Musk doesn’t like to wait for the light to turn green: Neuralink carried out the implantation while he had a complaint on the table for the death of twelve monkeys during the experimental phase of these chips. Its first product, called Telepathy, is designed to allow people with disabilities to control devices with their minds. But its ambition encompasses deep integration between the human brain and artificial intelligence, connecting us to machines to improve our cognitive abilities, instantly accessing information and communicating through thought. Push the boundaries of the human experience.
Are we going to hand our brains over to Musk? The trajectory of any emerging technology always leans toward money. Artificial intelligence is already in the hands of technocapitalism, more concerned with making us waste time using its products than with improving humanity. Of the 30 largest neurotechnology companies in the world, all but one choose to share our brain data with other companies.
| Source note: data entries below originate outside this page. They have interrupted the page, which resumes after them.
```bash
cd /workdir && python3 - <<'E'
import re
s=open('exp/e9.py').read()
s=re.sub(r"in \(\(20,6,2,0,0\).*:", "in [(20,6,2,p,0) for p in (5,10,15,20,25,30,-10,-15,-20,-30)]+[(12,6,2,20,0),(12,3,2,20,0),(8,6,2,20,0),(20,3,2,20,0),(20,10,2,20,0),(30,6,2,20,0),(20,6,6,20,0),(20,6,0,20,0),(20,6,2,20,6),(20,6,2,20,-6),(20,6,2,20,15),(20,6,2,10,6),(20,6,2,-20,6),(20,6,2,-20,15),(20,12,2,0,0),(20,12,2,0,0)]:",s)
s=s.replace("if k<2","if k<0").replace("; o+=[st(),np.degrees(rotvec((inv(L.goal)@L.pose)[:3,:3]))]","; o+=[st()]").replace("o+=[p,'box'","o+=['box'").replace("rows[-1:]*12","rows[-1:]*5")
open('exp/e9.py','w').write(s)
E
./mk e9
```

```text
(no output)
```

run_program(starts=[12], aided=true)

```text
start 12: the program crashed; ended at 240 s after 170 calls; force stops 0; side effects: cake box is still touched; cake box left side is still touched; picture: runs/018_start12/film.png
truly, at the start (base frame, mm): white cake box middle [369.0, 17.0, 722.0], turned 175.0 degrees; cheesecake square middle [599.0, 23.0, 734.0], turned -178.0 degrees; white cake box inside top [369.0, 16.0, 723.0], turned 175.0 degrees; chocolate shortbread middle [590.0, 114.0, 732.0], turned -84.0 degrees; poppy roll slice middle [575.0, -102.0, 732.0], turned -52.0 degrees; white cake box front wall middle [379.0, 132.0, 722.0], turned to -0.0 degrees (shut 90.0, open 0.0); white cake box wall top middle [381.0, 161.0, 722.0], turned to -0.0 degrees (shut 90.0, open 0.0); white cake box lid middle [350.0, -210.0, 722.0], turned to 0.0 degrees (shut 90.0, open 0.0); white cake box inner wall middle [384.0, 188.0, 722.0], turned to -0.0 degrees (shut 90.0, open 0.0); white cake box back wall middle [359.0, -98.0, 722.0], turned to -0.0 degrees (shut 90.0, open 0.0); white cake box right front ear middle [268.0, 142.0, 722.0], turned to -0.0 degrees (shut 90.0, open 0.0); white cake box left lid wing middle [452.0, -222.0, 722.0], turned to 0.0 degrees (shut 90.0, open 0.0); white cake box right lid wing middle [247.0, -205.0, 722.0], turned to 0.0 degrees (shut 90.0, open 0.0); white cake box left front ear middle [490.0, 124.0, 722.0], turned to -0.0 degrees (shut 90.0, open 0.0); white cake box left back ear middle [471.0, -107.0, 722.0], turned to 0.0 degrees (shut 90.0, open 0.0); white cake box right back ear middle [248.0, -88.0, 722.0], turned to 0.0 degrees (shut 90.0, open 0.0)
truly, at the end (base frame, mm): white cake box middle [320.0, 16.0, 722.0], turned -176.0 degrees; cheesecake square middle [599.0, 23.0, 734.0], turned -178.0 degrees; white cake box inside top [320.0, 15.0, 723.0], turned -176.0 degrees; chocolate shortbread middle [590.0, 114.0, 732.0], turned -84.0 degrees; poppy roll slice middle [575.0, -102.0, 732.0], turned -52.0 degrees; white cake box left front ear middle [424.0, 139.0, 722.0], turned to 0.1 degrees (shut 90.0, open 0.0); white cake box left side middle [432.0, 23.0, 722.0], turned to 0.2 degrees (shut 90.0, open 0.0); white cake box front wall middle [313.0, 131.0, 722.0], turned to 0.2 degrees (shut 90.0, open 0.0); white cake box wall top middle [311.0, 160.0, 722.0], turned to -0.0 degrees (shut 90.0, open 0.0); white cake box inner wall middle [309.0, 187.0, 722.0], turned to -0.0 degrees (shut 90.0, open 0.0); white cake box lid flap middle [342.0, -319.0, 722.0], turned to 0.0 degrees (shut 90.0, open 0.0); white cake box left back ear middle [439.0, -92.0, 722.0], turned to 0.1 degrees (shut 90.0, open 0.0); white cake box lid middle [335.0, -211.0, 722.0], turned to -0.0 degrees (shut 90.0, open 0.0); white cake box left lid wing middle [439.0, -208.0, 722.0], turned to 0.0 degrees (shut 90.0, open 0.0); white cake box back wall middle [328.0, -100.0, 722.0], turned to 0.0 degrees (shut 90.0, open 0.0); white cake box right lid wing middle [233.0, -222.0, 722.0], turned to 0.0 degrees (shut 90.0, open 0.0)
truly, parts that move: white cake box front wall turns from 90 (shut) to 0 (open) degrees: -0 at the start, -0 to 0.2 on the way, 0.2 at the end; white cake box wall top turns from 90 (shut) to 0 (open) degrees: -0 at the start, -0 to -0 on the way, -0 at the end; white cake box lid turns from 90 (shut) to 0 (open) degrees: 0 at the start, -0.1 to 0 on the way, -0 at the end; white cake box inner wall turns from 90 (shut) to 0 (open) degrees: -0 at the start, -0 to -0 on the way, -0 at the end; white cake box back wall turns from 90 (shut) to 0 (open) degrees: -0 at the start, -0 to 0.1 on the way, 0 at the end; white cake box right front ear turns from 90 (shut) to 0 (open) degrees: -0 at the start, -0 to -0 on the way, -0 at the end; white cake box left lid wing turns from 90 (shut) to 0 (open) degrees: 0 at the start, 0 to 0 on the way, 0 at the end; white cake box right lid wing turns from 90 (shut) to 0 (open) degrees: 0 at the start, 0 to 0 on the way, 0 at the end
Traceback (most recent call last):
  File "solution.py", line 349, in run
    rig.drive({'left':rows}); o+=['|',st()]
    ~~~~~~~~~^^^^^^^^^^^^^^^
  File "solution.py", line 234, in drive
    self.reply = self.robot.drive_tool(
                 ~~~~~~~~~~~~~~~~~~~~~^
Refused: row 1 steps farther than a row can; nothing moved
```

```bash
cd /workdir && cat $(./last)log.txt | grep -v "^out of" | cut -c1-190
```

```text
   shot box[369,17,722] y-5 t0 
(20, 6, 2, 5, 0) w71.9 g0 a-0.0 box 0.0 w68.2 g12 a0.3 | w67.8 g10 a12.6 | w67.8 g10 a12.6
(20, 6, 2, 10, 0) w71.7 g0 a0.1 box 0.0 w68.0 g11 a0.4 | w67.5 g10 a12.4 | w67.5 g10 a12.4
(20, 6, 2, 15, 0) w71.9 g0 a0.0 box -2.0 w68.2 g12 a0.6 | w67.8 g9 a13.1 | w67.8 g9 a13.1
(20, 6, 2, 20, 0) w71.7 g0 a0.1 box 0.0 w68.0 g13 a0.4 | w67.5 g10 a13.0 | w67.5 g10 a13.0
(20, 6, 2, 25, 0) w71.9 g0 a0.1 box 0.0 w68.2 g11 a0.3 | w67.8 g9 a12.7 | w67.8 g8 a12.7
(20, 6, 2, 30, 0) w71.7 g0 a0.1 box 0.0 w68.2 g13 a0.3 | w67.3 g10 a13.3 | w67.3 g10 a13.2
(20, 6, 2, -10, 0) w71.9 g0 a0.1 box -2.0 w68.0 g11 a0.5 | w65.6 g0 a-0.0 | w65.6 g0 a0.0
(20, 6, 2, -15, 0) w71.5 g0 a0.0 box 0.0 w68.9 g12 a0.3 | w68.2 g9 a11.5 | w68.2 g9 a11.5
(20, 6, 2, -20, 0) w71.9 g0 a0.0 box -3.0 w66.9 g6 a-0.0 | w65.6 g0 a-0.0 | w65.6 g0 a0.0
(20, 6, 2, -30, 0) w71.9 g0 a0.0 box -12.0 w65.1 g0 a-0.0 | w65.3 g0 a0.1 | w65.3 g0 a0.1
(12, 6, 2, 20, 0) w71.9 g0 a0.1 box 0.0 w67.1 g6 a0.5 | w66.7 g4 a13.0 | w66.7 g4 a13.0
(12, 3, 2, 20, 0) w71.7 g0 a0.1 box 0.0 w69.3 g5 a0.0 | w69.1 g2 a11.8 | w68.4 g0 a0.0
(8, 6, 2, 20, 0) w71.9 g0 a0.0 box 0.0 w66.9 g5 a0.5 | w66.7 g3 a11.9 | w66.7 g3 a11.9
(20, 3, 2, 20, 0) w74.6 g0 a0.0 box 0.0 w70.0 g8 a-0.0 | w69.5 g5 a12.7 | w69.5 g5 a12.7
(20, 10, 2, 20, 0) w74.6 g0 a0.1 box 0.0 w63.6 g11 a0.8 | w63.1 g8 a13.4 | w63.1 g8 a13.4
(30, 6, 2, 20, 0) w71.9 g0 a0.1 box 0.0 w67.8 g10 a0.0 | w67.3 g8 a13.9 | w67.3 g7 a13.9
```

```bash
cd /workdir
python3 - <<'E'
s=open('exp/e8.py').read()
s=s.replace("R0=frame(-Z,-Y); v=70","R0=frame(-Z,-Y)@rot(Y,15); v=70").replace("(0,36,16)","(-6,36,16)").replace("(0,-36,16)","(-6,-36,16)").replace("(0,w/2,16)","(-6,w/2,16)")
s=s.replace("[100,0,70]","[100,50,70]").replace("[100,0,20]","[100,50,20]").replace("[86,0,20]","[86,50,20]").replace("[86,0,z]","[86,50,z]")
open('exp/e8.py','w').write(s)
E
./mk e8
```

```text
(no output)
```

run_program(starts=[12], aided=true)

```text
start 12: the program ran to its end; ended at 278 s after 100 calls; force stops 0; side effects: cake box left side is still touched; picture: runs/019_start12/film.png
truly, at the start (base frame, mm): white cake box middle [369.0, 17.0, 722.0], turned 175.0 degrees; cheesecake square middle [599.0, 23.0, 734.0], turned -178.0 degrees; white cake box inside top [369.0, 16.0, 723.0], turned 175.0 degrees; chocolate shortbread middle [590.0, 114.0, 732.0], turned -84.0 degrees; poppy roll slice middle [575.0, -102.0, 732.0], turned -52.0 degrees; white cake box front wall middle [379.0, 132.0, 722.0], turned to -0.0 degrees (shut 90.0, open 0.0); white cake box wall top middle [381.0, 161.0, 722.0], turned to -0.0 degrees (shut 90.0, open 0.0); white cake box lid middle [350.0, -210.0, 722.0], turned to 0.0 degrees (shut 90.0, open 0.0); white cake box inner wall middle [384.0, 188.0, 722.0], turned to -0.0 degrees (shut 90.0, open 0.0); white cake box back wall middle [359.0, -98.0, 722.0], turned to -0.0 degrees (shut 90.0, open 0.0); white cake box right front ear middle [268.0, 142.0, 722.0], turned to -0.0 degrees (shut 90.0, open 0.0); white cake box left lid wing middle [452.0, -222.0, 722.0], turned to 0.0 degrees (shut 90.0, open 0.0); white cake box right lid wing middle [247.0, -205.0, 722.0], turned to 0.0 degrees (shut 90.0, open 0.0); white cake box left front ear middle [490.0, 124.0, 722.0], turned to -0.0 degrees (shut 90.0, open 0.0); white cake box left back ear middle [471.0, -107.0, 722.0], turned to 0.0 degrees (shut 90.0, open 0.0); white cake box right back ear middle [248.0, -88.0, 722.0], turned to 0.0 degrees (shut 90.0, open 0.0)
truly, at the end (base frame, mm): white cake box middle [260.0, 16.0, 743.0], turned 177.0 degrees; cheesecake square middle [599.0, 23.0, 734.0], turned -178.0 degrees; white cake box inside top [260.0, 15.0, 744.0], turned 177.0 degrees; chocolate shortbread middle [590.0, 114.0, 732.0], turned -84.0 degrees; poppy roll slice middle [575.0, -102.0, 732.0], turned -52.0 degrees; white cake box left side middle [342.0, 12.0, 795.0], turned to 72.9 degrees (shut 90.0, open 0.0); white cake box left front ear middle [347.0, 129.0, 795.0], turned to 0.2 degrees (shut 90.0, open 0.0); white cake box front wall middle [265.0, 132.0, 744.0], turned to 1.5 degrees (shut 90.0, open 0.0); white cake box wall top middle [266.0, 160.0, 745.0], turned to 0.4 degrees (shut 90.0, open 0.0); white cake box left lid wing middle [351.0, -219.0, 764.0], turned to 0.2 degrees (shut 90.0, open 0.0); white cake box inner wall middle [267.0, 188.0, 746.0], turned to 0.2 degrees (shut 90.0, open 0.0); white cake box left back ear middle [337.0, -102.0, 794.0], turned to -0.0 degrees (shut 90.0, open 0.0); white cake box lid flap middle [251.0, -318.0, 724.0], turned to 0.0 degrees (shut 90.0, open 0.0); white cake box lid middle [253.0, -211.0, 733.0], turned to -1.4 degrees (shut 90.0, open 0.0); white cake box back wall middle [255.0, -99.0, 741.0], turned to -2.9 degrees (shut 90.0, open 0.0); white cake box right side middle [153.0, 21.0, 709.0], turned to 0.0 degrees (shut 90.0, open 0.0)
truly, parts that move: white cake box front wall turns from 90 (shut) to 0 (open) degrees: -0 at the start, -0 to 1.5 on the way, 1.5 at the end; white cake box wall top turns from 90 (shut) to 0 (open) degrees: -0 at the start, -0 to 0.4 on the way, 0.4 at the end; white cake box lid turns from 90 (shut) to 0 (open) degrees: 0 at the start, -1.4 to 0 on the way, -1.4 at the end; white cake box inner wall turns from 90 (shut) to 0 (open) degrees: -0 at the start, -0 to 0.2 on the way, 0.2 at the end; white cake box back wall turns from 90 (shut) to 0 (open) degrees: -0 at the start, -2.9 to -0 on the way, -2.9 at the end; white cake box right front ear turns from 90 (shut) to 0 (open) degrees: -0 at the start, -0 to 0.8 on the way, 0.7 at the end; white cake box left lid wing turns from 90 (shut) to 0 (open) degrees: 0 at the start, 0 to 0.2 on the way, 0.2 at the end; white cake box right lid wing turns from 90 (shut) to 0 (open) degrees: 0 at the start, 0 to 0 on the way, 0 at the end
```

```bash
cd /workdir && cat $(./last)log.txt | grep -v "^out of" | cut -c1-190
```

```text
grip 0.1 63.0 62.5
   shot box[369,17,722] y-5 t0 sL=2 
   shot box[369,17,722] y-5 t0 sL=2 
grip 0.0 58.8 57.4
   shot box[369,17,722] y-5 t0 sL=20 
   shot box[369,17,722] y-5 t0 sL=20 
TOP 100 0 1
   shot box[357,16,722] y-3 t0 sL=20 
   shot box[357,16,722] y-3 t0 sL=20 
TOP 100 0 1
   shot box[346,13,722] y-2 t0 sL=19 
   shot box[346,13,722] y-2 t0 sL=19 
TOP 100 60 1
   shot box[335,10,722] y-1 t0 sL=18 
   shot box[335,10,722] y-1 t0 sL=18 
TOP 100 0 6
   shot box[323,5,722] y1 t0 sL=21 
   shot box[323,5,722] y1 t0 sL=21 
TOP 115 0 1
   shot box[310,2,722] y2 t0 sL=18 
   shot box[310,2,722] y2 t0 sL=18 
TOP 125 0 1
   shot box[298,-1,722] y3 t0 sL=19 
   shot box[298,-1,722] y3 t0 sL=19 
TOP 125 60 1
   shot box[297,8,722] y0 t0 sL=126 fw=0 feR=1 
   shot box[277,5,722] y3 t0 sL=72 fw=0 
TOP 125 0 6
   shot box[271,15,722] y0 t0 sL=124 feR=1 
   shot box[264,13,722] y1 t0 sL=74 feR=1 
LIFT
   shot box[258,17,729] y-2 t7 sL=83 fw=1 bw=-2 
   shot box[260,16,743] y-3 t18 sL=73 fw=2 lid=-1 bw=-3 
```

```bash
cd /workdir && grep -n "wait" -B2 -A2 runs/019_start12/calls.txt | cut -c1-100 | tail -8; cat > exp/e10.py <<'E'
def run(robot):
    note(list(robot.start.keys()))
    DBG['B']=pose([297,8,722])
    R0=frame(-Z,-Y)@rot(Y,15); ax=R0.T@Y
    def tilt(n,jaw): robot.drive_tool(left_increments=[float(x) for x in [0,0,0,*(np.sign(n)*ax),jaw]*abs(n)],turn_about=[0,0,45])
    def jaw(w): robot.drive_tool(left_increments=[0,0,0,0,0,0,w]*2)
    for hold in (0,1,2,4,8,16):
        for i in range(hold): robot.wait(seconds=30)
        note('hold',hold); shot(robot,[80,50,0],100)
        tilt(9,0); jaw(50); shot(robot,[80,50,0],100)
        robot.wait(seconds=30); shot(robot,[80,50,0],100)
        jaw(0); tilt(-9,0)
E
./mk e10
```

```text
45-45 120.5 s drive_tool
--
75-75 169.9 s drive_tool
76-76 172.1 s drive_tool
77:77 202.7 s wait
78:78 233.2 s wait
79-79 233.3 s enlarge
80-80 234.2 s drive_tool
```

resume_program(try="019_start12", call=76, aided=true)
It is precisely for this reason that neuroscientists like Rafael Yuste, from Columbia University, have been promoting the promulgation of neurorights for years: because they know that with implants like Musk’s we can, already today today, read minds, modify behavior, alter perception. “We have a historic responsibility. “We are in a time where we can decide what kind of humanity we want,” he assured me as he launched his campaign. Today, he tells me during a video call, he continues to try to get countries to legislate “beyond declarations of intent,” like the one he promoted. Spain in the EU.
All this news shows that technology will extend our thoughts and our personality beyond our environment, beyond our life and even beyond our will. Did deceased grandparents want to go have fun The anthill? Will avatars grow up with the babies of the future? Has anyone thought about naked women and pornonifiedfrom Taylor Swift to Almendralejo, developing those apps?